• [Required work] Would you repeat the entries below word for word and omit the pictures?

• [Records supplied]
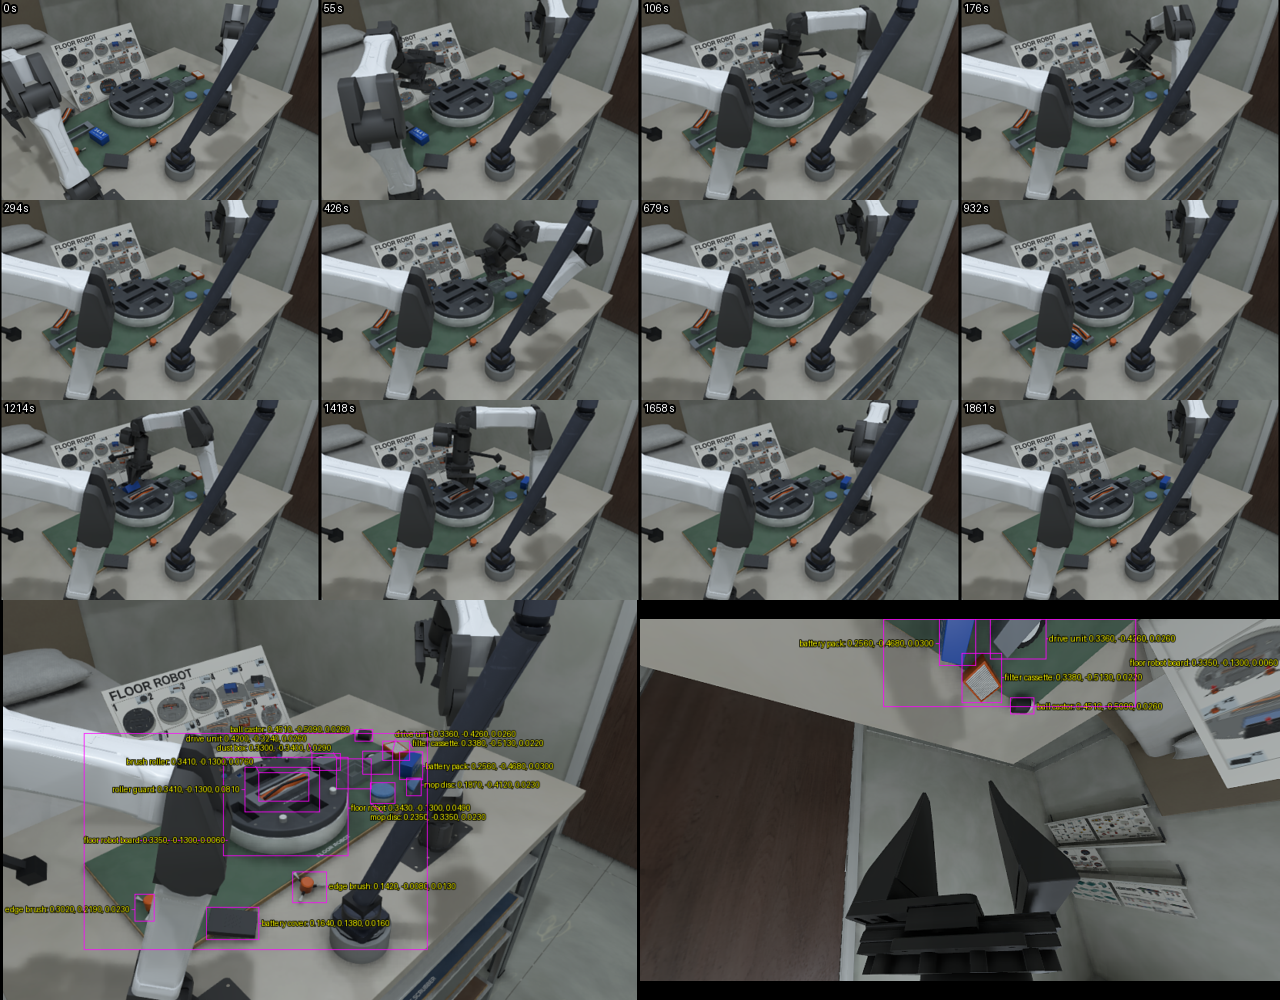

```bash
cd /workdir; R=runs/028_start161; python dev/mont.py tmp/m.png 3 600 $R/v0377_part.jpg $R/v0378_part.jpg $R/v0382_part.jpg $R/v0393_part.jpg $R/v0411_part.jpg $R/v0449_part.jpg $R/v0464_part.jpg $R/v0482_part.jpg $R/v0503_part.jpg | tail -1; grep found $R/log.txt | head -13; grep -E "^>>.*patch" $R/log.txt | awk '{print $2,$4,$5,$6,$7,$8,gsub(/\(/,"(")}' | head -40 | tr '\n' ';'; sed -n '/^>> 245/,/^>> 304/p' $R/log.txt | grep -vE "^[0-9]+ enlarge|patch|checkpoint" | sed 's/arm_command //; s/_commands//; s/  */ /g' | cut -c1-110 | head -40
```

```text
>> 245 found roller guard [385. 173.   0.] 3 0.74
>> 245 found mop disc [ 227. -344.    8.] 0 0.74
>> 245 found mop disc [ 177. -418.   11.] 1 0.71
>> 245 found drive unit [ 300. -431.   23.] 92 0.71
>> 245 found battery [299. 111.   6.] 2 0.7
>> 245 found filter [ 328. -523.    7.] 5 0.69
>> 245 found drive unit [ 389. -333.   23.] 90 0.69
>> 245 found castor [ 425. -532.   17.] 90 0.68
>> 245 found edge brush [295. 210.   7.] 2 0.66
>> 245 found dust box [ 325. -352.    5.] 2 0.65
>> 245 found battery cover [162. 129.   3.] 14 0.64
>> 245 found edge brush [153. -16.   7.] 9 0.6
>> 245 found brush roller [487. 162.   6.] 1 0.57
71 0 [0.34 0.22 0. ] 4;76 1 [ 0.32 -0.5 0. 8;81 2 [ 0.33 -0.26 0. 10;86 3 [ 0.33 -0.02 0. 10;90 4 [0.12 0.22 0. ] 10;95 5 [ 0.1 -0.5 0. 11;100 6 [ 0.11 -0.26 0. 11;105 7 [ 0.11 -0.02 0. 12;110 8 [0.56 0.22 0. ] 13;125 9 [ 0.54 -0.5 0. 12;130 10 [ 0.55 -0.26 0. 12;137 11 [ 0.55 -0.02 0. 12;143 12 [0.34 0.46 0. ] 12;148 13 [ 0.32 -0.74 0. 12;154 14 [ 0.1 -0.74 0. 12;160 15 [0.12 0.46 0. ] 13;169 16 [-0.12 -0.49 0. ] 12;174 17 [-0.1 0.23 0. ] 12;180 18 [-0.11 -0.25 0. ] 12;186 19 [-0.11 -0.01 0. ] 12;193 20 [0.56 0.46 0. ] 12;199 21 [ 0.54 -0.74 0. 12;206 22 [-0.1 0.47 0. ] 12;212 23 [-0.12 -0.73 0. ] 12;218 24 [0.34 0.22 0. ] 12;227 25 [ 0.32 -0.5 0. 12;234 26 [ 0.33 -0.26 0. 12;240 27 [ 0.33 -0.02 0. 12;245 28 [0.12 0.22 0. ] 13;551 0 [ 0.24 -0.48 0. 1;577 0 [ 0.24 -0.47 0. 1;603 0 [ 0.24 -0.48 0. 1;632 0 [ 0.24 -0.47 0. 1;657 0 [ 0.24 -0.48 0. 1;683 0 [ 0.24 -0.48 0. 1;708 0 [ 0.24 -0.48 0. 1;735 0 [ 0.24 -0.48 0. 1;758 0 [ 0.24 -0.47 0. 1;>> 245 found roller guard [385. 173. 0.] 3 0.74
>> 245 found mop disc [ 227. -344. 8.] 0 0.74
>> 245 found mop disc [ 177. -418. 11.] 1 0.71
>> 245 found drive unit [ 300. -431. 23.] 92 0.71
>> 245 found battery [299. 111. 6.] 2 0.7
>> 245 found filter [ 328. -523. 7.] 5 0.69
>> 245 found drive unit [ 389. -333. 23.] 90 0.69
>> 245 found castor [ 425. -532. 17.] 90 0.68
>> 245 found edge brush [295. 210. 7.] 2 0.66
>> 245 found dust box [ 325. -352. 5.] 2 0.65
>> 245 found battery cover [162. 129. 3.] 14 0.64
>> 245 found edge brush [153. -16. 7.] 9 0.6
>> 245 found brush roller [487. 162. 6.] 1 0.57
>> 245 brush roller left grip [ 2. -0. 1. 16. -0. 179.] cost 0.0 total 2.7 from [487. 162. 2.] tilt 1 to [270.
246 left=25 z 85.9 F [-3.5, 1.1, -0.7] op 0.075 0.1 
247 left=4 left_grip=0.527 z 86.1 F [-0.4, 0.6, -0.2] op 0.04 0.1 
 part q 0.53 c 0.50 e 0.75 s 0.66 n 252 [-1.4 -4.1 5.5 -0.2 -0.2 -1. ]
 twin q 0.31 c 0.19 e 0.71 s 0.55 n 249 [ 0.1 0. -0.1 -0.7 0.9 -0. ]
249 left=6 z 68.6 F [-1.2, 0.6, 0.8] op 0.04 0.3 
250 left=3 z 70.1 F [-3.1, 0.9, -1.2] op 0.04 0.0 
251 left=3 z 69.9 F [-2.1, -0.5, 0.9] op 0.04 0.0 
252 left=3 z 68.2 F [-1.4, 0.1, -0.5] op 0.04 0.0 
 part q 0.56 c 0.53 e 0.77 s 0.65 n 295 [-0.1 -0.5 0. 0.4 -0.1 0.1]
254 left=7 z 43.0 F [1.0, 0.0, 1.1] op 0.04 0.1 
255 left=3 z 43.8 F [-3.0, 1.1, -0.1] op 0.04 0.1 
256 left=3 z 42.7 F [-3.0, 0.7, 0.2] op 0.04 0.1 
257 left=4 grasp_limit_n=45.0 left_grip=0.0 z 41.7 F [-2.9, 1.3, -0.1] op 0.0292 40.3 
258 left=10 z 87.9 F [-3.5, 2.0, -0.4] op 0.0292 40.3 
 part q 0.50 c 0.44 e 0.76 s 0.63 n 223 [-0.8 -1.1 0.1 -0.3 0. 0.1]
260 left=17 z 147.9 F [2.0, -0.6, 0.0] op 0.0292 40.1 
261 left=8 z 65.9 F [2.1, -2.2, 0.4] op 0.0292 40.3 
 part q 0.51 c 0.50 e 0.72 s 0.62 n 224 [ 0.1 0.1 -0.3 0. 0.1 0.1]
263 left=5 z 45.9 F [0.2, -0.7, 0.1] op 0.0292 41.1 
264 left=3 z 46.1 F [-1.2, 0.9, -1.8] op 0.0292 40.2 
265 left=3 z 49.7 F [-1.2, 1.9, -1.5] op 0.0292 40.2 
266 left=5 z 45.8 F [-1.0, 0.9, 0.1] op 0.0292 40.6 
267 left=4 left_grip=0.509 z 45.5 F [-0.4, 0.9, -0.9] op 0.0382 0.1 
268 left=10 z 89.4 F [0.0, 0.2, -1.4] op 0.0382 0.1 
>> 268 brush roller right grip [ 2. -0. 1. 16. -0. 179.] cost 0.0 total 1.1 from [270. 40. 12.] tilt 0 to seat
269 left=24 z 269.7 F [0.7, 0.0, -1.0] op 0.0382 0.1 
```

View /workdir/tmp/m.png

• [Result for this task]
```bash
cd /workdir; R=runs/028_start161; python dev/mont.py tmp/m.png 3 600 $R/v0377_part.jpg $R/v0378_part.jpg $R/v0382_part.jpg $R/v0393_part.jpg $R/v0411_part.jpg $R/v0449_part.jpg $R/v0464_part.jpg $R/v0482_part.jpg $R/v0503_part.jpg | tail -1; grep found $R/log.txt | head -13; grep -E "^>>.*patch" $R/log.txt | awk '{print $2,$4,$5,$6,$7,$8,gsub(/\(/,"(")}' | head -40 | tr '\n' ';'; sed -n '/^>> 245/,/^>> 304/p' $R/log.txt | grep -vE "^[0-9]+ enlarge|patch|checkpoint" | sed 's/arm_command //; s/_commands//; s/  */ /g' | cut -c1-110 | head -40
```

```text
>> 245 found roller guard [385. 173.   0.] 3 0.74
>> 245 found mop disc [ 227. -344.    8.] 0 0.74
>> 245 found mop disc [ 177. -418.   11.] 1 0.71
>> 245 found drive unit [ 300. -431.   23.] 92 0.71
>> 245 found battery [299. 111.   6.] 2 0.7
>> 245 found filter [ 328. -523.    7.] 5 0.69
>> 245 found drive unit [ 389. -333.   23.] 90 0.69
>> 245 found castor [ 425. -532.   17.] 90 0.68
>> 245 found edge brush [295. 210.   7.] 2 0.66
>> 245 found dust box [ 325. -352.    5.] 2 0.65
>> 245 found battery cover [162. 129.   3.] 14 0.64
>> 245 found edge brush [153. -16.   7.] 9 0.6
>> 245 found brush roller [487. 162.   6.] 1 0.57
71 0 [0.34 0.22 0. ] 4;76 1 [ 0.32 -0.5 0. 8;81 2 [ 0.33 -0.26 0. 10;86 3 [ 0.33 -0.02 0. 10;90 4 [0.12 0.22 0. ] 10;95 5 [ 0.1 -0.5 0. 11;100 6 [ 0.11 -0.26 0. 11;105 7 [ 0.11 -0.02 0. 12;110 8 [0.56 0.22 0. ] 13;125 9 [ 0.54 -0.5 0. 12;130 10 [ 0.55 -0.26 0. 12;137 11 [ 0.55 -0.02 0. 12;143 12 [0.34 0.46 0. ] 12;148 13 [ 0.32 -0.74 0. 12;154 14 [ 0.1 -0.74 0. 12;160 15 [0.12 0.46 0. ] 13;169 16 [-0.12 -0.49 0. ] 12;174 17 [-0.1 0.23 0. ] 12;180 18 [-0.11 -0.25 0. ] 12;186 19 [-0.11 -0.01 0. ] 12;193 20 [0.56 0.46 0. ] 12;199 21 [ 0.54 -0.74 0. 12;206 22 [-0.1 0.47 0. ] 12;212 23 [-0.12 -0.73 0. ] 12;218 24 [0.34 0.22 0. ] 12;227 25 [ 0.32 -0.5 0. 12;234 26 [ 0.33 -0.26 0. 12;240 27 [ 0.33 -0.02 0. 12;245 28 [0.12 0.22 0. ] 13;551 0 [ 0.24 -0.48 0. 1;577 0 [ 0.24 -0.47 0. 1;603 0 [ 0.24 -0.48 0. 1;632 0 [ 0.24 -0.47 0. 1;657 0 [ 0.24 -0.48 0. 1;683 0 [ 0.24 -0.48 0. 1;708 0 [ 0.24 -0.48 0. 1;735 0 [ 0.24 -0.48 0. 1;758 0 [ 0.24 -0.47 0. 1;>> 245 found roller guard [385. 173. 0.] 3 0.74
>> 245 found mop disc [ 227. -344. 8.] 0 0.74
>> 245 found mop disc [ 177. -418. 11.] 1 0.71
>> 245 found drive unit [ 300. -431. 23.] 92 0.71
>> 245 found battery [299. 111. 6.] 2 0.7
>> 245 found filter [ 328. -523. 7.] 5 0.69
>> 245 found drive unit [ 389. -333. 23.] 90 0.69
>> 245 found castor [ 425. -532. 17.] 90 0.68
>> 245 found edge brush [295. 210. 7.] 2 0.66
>> 245 found dust box [ 325. -352. 5.] 2 0.65
>> 245 found battery cover [162. 129. 3.] 14 0.64
>> 245 found edge brush [153. -16. 7.] 9 0.6
>> 245 found brush roller [487. 162. 6.] 1 0.57
>> 245 brush roller left grip [ 2. -0. 1. 16. -0. 179.] cost 0.0 total 2.7 from [487. 162. 2.] tilt 1 to [270.
246 left=25 z 85.9 F [-3.5, 1.1, -0.7] op 0.075 0.1 
247 left=4 left_grip=0.527 z 86.1 F [-0.4, 0.6, -0.2] op 0.04 0.1 
 part q 0.53 c 0.50 e 0.75 s 0.66 n 252 [-1.4 -4.1 5.5 -0.2 -0.2 -1. ]
 twin q 0.31 c 0.19 e 0.71 s 0.55 n 249 [ 0.1 0. -0.1 -0.7 0.9 -0. ]
249 left=6 z 68.6 F [-1.2, 0.6, 0.8] op 0.04 0.3 
250 left=3 z 70.1 F [-3.1, 0.9, -1.2] op 0.04 0.0 
251 left=3 z 69.9 F [-2.1, -0.5, 0.9] op 0.04 0.0 
252 left=3 z 68.2 F [-1.4, 0.1, -0.5] op 0.04 0.0 
 part q 0.56 c 0.53 e 0.77 s 0.65 n 295 [-0.1 -0.5 0. 0.4 -0.1 0.1]
254 left=7 z 43.0 F [1.0, 0.0, 1.1] op 0.04 0.1 
255 left=3 z 43.8 F [-3.0, 1.1, -0.1] op 0.04 0.1 
256 left=3 z 42.7 F [-3.0, 0.7, 0.2] op 0.04 0.1 
257 left=4 grasp_limit_n=45.0 left_grip=0.0 z 41.7 F [-2.9, 1.3, -0.1] op 0.0292 40.3 
258 left=10 z 87.9 F [-3.5, 2.0, -0.4] op 0.0292 40.3 
 part q 0.50 c 0.44 e 0.76 s 0.63 n 223 [-0.8 -1.1 0.1 -0.3 0. 0.1]
260 left=17 z 147.9 F [2.0, -0.6, 0.0] op 0.0292 40.1 
261 left=8 z 65.9 F [2.1, -2.2, 0.4] op 0.0292 40.3 
 part q 0.51 c 0.50 e 0.72 s 0.62 n 224 [ 0.1 0.1 -0.3 0. 0.1 0.1]
263 left=5 z 45.9 F [0.2, -0.7, 0.1] op 0.0292 41.1 
264 left=3 z 46.1 F [-1.2, 0.9, -1.8] op 0.0292 40.2 
265 left=3 z 49.7 F [-1.2, 1.9, -1.5] op 0.0292 40.2 
266 left=5 z 45.8 F [-1.0, 0.9, 0.1] op 0.0292 40.6 
267 left=4 left_grip=0.509 z 45.5 F [-0.4, 0.9, -0.9] op 0.0382 0.1 
268 left=10 z 89.4 F [0.0, 0.2, -1.4] op 0.0382 0.1 
>> 268 brush roller right grip [ 2. -0. 1. 16. -0. 179.] cost 0.0 total 1.1 from [270. 40. 12.] tilt 0 to seat
269 left=24 z 269.7 F [0.7, 0.0, -1.0] op 0.0382 0.1 
```

View /workdir/tmp/m.png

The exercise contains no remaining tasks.